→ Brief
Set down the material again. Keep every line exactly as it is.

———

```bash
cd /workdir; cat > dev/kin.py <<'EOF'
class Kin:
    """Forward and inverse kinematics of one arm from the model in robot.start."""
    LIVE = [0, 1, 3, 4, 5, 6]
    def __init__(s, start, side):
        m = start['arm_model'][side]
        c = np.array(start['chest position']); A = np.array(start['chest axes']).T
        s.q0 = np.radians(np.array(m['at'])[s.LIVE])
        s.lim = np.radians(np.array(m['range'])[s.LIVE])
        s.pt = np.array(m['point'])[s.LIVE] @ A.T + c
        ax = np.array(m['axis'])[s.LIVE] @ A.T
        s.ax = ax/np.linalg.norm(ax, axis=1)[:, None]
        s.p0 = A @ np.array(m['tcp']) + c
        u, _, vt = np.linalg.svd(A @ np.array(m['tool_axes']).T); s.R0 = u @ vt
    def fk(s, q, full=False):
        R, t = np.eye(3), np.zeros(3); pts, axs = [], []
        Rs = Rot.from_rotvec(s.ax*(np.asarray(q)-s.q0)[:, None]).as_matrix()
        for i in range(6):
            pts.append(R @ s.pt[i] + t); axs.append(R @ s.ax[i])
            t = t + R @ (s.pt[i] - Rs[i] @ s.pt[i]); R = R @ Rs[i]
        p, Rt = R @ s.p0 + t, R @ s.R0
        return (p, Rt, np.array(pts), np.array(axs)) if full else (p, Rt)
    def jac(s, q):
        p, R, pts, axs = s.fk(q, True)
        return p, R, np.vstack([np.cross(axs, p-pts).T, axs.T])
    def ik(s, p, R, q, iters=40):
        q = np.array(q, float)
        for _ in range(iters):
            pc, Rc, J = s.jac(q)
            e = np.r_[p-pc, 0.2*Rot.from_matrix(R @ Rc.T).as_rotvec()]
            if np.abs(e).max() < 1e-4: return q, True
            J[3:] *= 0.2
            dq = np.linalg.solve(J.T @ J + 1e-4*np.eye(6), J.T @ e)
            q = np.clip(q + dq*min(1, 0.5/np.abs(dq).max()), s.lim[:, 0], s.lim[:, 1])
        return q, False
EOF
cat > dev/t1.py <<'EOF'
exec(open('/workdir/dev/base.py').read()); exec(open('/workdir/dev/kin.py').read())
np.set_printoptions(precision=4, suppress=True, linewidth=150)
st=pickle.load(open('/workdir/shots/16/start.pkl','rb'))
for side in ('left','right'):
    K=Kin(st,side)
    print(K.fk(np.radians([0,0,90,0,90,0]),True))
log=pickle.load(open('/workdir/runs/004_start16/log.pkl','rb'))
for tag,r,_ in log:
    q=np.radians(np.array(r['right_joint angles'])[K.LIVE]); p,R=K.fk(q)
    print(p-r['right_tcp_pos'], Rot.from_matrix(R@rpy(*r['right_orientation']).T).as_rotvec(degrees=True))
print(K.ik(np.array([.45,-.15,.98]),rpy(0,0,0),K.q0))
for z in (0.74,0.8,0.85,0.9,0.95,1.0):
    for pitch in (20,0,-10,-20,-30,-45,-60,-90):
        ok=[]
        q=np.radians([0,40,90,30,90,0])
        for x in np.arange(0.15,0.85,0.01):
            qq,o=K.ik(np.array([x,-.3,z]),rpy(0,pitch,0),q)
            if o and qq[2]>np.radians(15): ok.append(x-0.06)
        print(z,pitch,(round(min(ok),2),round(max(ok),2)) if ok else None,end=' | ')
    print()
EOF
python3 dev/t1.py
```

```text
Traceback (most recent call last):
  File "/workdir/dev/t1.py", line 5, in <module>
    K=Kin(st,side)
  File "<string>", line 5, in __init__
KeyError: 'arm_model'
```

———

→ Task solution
```bash
cd /workdir; cat > dev/kin.py <<'EOF'
class Kin:
    """Forward and inverse kinematics of one arm from the model in robot.start."""
    LIVE = [0, 1, 3, 4, 5, 6]
    def __init__(s, start, side):
        m = start['arm_model'][side]
        c = np.array(start['chest position']); A = np.array(start['chest axes']).T
        s.q0 = np.radians(np.array(m['at'])[s.LIVE])
        s.lim = np.radians(np.array(m['range'])[s.LIVE])
        s.pt = np.array(m['point'])[s.LIVE] @ A.T + c
        ax = np.array(m['axis'])[s.LIVE] @ A.T
        s.ax = ax/np.linalg.norm(ax, axis=1)[:, None]
        s.p0 = A @ np.array(m['tcp']) + c
        u, _, vt = np.linalg.svd(A @ np.array(m['tool_axes']).T); s.R0 = u @ vt
    def fk(s, q, full=False):
        R, t = np.eye(3), np.zeros(3); pts, axs = [], []
        Rs = Rot.from_rotvec(s.ax*(np.asarray(q)-s.q0)[:, None]).as_matrix()
        for i in range(6):
            pts.append(R @ s.pt[i] + t); axs.append(R @ s.ax[i])
            t = t + R @ (s.pt[i] - Rs[i] @ s.pt[i]); R = R @ Rs[i]
        p, Rt = R @ s.p0 + t, R @ s.R0
        return (p, Rt, np.array(pts), np.array(axs)) if full else (p, Rt)
    def jac(s, q):
        p, R, pts, axs = s.fk(q, True)
        return p, R, np.vstack([np.cross(axs, p-pts).T, axs.T])
    def ik(s, p, R, q, iters=40):
        q = np.array(q, float)
        for _ in range(iters):
            pc, Rc, J = s.jac(q)
            e = np.r_[p-pc, 0.2*Rot.from_matrix(R @ Rc.T).as_rotvec()]
            if np.abs(e).max() < 1e-4: return q, True
            J[3:] *= 0.2
            dq = np.linalg.solve(J.T @ J + 1e-4*np.eye(6), J.T @ e)
            q = np.clip(q + dq*min(1, 0.5/np.abs(dq).max()), s.lim[:, 0], s.lim[:, 1])
        return q, False
EOF
cat > dev/t1.py <<'EOF'
exec(open('/workdir/dev/base.py').read()); exec(open('/workdir/dev/kin.py').read())
np.set_printoptions(precision=4, suppress=True, linewidth=150)
st=pickle.load(open('/workdir/shots/16/start.pkl','rb'))
for side in ('left','right'):
    K=Kin(st,side)
    print(K.fk(np.radians([0,0,90,0,90,0]),True))
log=pickle.load(open('/workdir/runs/004_start16/log.pkl','rb'))
for tag,r,_ in log:
    q=np.radians(np.array(r['right_joint angles'])[K.LIVE]); p,R=K.fk(q)
    print(p-r['right_tcp_pos'], Rot.from_matrix(R@rpy(*r['right_orientation']).T).as_rotvec(degrees=True))
print(K.ik(np.array([.45,-.15,.98]),rpy(0,0,0),K.q0))
for z in (0.74,0.8,0.85,0.9,0.95,1.0):
    for pitch in (20,0,-10,-20,-30,-45,-60,-90):
        ok=[]
        q=np.radians([0,40,90,30,90,0])
        for x in np.arange(0.15,0.85,0.01):
            qq,o=K.ik(np.array([x,-.3,z]),rpy(0,pitch,0),q)
            if o and qq[2]>np.radians(15): ok.append(x-0.06)
        print(z,pitch,(round(min(ok),2),round(max(ok),2)) if ok else None,end=' | ')
    print()
EOF
python3 dev/t1.py
```

```text
Traceback (most recent call last):
  File "/workdir/dev/t1.py", line 5, in <module>
    K=Kin(st,side)
  File "<string>", line 5, in __init__
KeyError: 'arm_model'
```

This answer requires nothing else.